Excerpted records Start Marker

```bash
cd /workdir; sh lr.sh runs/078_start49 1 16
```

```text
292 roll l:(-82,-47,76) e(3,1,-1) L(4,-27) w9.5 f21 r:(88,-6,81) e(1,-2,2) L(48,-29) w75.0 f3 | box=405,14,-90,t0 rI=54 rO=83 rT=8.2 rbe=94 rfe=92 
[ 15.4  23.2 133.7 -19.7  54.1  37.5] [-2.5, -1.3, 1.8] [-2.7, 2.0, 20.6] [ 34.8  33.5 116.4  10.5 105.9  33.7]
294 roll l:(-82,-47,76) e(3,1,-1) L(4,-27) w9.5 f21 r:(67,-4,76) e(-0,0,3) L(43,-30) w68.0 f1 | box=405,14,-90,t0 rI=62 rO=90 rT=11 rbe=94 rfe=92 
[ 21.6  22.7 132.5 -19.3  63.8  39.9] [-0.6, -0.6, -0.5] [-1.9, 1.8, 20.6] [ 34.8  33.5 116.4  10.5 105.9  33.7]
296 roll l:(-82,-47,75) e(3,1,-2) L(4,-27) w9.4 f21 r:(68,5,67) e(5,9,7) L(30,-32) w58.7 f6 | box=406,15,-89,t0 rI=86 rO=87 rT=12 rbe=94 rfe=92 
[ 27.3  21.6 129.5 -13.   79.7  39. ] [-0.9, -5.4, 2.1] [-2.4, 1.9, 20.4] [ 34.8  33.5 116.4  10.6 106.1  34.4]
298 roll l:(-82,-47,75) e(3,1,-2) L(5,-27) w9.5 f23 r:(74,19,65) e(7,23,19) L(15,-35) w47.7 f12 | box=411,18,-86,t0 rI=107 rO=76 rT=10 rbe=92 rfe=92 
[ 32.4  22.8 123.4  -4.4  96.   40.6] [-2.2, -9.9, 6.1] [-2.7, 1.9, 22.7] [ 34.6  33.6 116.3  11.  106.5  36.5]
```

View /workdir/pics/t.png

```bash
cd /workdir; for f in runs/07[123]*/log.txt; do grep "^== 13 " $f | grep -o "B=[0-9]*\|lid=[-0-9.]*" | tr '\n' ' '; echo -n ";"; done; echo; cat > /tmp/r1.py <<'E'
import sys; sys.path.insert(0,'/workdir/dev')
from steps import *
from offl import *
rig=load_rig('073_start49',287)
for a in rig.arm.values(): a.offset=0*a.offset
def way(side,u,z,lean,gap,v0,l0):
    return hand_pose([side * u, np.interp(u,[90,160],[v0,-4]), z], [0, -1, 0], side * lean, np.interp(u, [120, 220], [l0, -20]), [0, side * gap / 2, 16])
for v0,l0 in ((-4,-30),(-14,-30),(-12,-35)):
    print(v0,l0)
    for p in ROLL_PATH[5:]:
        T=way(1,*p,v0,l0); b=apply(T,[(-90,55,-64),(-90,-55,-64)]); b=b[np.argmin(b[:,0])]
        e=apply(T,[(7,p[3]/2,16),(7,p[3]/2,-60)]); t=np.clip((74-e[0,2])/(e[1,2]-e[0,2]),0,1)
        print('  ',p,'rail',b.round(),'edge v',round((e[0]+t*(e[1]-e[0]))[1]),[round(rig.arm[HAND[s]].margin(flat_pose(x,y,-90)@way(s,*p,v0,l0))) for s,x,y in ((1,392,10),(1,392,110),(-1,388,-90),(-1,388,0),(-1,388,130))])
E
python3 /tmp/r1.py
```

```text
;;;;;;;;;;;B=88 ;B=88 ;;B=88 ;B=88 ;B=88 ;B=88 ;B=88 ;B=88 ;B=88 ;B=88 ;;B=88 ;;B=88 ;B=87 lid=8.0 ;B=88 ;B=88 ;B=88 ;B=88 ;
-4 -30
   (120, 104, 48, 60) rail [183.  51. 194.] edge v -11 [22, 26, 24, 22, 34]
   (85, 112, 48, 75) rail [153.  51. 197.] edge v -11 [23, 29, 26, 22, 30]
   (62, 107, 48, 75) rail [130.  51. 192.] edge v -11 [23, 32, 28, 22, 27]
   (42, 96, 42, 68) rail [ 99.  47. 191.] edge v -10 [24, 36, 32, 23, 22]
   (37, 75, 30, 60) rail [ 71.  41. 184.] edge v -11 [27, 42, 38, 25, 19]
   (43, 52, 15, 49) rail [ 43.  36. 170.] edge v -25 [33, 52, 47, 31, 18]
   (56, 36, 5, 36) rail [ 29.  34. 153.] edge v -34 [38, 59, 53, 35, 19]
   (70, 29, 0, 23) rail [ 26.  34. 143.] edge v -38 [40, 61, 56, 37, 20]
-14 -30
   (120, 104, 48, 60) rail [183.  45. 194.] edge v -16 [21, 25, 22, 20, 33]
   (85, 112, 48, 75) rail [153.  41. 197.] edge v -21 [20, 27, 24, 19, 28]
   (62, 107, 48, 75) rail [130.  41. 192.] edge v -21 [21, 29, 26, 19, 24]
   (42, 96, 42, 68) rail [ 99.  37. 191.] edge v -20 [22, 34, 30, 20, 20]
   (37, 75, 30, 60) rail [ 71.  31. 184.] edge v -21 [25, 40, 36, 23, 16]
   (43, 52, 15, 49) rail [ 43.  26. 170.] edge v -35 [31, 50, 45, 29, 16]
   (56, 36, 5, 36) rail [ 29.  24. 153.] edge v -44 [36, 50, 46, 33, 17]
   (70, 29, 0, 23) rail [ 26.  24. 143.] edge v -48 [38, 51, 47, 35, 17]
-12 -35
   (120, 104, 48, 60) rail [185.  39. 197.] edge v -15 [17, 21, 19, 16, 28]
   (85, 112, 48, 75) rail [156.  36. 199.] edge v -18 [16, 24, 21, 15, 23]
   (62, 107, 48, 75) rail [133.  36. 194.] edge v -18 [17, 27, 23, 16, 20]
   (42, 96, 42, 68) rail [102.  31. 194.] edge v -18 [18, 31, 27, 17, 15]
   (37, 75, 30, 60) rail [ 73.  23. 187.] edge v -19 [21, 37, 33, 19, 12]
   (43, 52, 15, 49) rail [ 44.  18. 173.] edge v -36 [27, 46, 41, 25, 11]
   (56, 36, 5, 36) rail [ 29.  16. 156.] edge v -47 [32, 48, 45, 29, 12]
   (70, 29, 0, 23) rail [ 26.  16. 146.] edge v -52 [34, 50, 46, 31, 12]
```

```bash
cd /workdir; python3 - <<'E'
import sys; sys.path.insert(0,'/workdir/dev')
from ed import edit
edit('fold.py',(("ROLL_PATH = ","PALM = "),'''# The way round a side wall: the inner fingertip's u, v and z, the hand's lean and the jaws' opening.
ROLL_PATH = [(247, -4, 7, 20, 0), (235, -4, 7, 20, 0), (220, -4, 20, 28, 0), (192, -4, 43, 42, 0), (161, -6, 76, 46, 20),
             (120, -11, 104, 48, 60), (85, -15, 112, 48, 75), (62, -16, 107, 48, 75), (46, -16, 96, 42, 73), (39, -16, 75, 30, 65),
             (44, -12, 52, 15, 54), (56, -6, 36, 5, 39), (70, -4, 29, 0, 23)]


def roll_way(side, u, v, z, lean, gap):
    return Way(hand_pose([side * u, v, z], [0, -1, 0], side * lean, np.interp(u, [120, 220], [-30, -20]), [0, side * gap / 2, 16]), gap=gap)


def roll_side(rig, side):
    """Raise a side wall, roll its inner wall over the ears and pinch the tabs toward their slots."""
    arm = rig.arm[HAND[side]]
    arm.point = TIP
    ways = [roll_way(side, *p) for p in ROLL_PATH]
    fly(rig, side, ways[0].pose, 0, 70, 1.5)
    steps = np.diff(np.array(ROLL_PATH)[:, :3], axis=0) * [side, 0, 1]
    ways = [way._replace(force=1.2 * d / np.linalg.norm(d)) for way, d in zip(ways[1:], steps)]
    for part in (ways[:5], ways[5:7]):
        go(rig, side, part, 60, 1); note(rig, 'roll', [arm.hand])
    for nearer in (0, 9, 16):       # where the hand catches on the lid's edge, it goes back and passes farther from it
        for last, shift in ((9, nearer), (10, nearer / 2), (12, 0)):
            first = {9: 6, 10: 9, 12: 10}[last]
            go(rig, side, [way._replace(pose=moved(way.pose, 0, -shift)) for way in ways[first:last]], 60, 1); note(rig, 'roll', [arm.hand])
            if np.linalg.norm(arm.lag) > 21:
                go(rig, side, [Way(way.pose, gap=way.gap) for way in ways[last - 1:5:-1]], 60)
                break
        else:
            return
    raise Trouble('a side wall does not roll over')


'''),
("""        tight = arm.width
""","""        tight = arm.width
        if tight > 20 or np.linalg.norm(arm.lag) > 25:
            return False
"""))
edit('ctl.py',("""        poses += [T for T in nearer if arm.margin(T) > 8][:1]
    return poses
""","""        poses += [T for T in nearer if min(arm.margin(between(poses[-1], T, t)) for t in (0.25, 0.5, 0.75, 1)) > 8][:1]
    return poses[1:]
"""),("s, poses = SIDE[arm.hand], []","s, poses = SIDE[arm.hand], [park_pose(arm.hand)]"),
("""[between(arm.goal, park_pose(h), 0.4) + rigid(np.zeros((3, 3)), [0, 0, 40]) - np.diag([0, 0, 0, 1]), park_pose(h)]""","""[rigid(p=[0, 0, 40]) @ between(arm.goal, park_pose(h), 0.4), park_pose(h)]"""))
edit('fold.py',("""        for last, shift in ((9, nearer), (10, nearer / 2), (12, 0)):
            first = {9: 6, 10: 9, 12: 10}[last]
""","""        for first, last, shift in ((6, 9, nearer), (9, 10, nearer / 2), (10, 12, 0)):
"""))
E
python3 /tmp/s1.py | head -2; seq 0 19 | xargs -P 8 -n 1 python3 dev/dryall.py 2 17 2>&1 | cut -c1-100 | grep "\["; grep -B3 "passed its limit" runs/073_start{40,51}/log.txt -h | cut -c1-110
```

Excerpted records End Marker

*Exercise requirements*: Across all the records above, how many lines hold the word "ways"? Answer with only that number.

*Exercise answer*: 6